2018
Voor altijd broers
March 2018


Voor altijd broers

De auteur woont in Iowa (VS).

‘Het is toch o zo fijn om bij elkaar te zijn, en de Heer laat zien hoe ik dat kan’ (Kinderliedjes, nr. 98).

always brothers

Seth zat geen moment stil op de achterbank en zong een gek liedje. ‘Wees een beetje rustig, Seth’, zei papa. ‘Ik moet op de weg letten.’

‘Ik kan niet rustig zijn’, zei Seth. ‘Het is zo gaaf!’

Papa glimlachte. ‘Ik ben blij dat je je nieuwe broertje graag wilt zien.’

Toen ze in het ziekenhuis waren, rende Seth naar de kamer van zijn moeder.

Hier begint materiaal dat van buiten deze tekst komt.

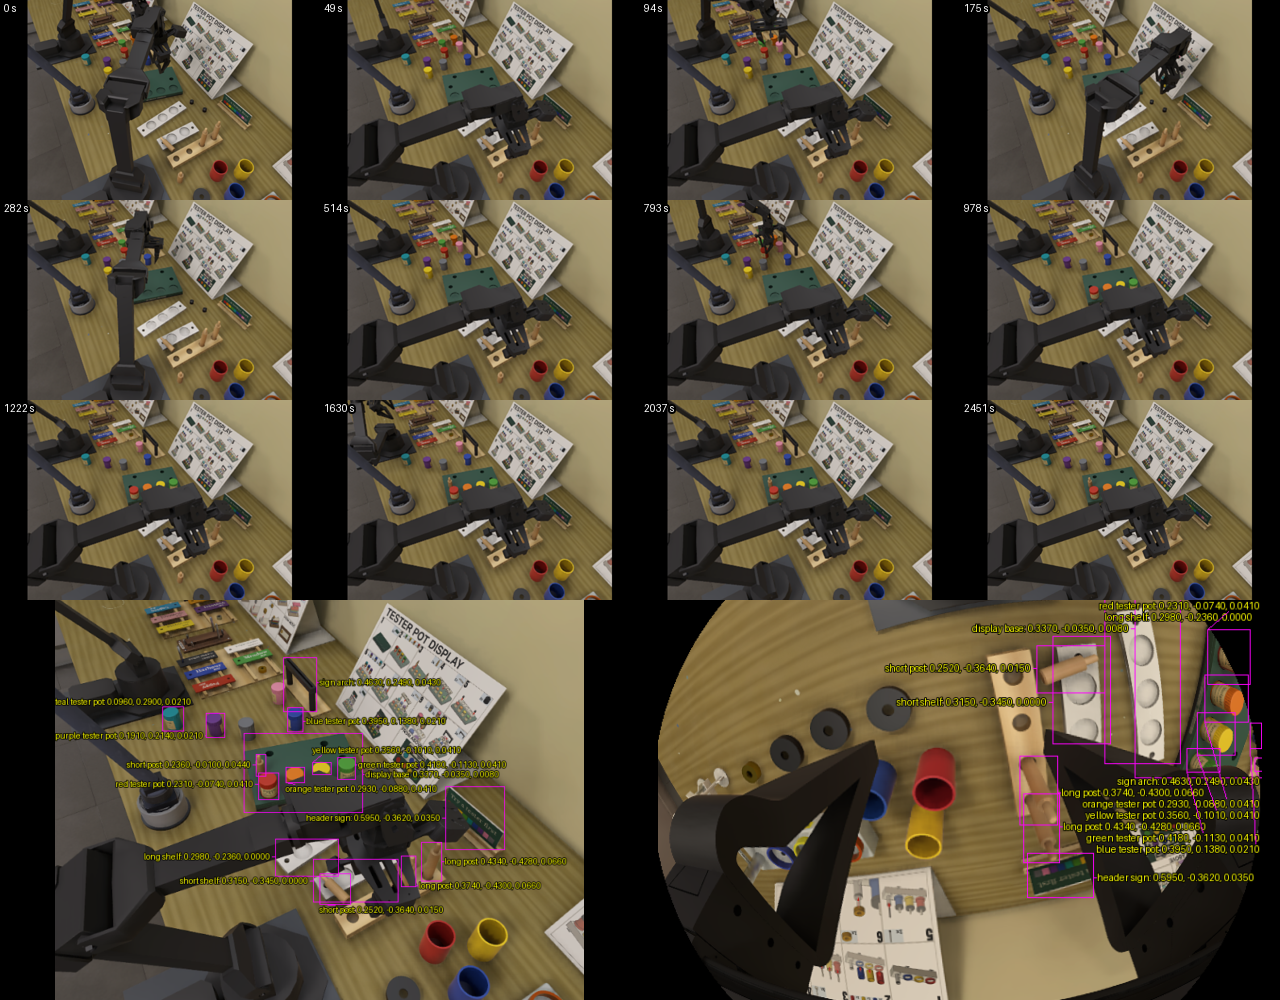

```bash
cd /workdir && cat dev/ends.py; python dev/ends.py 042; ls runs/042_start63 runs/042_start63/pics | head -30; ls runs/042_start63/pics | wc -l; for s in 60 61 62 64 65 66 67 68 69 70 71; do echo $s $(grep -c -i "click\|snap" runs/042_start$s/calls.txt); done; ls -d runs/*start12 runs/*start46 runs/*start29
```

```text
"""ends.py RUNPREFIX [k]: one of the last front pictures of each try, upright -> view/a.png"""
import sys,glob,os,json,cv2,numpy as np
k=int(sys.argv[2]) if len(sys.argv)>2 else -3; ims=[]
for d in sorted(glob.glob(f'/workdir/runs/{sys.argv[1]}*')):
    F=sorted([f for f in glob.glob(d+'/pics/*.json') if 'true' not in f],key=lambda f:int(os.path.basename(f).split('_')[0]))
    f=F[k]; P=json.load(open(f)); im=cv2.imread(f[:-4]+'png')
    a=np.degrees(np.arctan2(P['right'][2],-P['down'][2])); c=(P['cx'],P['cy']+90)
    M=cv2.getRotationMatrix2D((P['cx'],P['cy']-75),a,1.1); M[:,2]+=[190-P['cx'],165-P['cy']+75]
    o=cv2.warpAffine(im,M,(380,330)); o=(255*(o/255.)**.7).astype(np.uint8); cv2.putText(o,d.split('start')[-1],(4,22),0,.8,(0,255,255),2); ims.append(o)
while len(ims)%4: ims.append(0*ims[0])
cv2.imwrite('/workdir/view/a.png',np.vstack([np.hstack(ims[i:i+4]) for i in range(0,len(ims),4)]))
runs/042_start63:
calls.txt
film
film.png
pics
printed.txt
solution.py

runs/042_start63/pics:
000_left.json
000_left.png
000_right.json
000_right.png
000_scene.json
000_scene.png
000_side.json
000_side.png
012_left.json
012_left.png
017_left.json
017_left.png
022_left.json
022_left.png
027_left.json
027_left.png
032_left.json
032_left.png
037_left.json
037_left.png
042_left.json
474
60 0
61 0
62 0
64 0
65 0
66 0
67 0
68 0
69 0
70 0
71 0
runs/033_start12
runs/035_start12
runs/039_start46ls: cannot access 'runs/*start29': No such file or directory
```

Hij wist waar het was omdat zijn moeder al vijf dagen in het ziekenhuis lag. Ze moest in het ziekenhuis blijven omdat baby Caleb erg ziek was. En mama was ook een beetje ziek. Seth had wel duizend keer gevraagd of hij Caleb mocht zien. Maar mama had steeds ‘Nog niet’ gezegd. De dokters zouden beslissen wanneer Caleb sterk genoeg was om bezoek te krijgen.

Vandaag had de dokter gebeld. Vandaag was de dag!

Toen Seth in de kamer van zijn moeder kwam, had ze Caleb al in haar armen. Seth rende naar haar toe om zijn nieuwe broertje te zien. Caleb was zo klein. Hij zag er veel kleiner uit dan zijn pasgeboren neefjes en nichtjes. En zijn neus en oren zagen er heel anders uit. Hij leek wel op een kleine elf!

‘Hallo, lieverd’, zei mama. ‘Je moet eerst even je handen wassen. Dan mag je de baby vasthouden.’

Seth waste zijn handen met speciale zeep. Hij klom op het ziekenhuisbed naast zijn moeder. Ze gaf hem de baby. Papa hielp Seth om zijn handen op de juiste plek te houden.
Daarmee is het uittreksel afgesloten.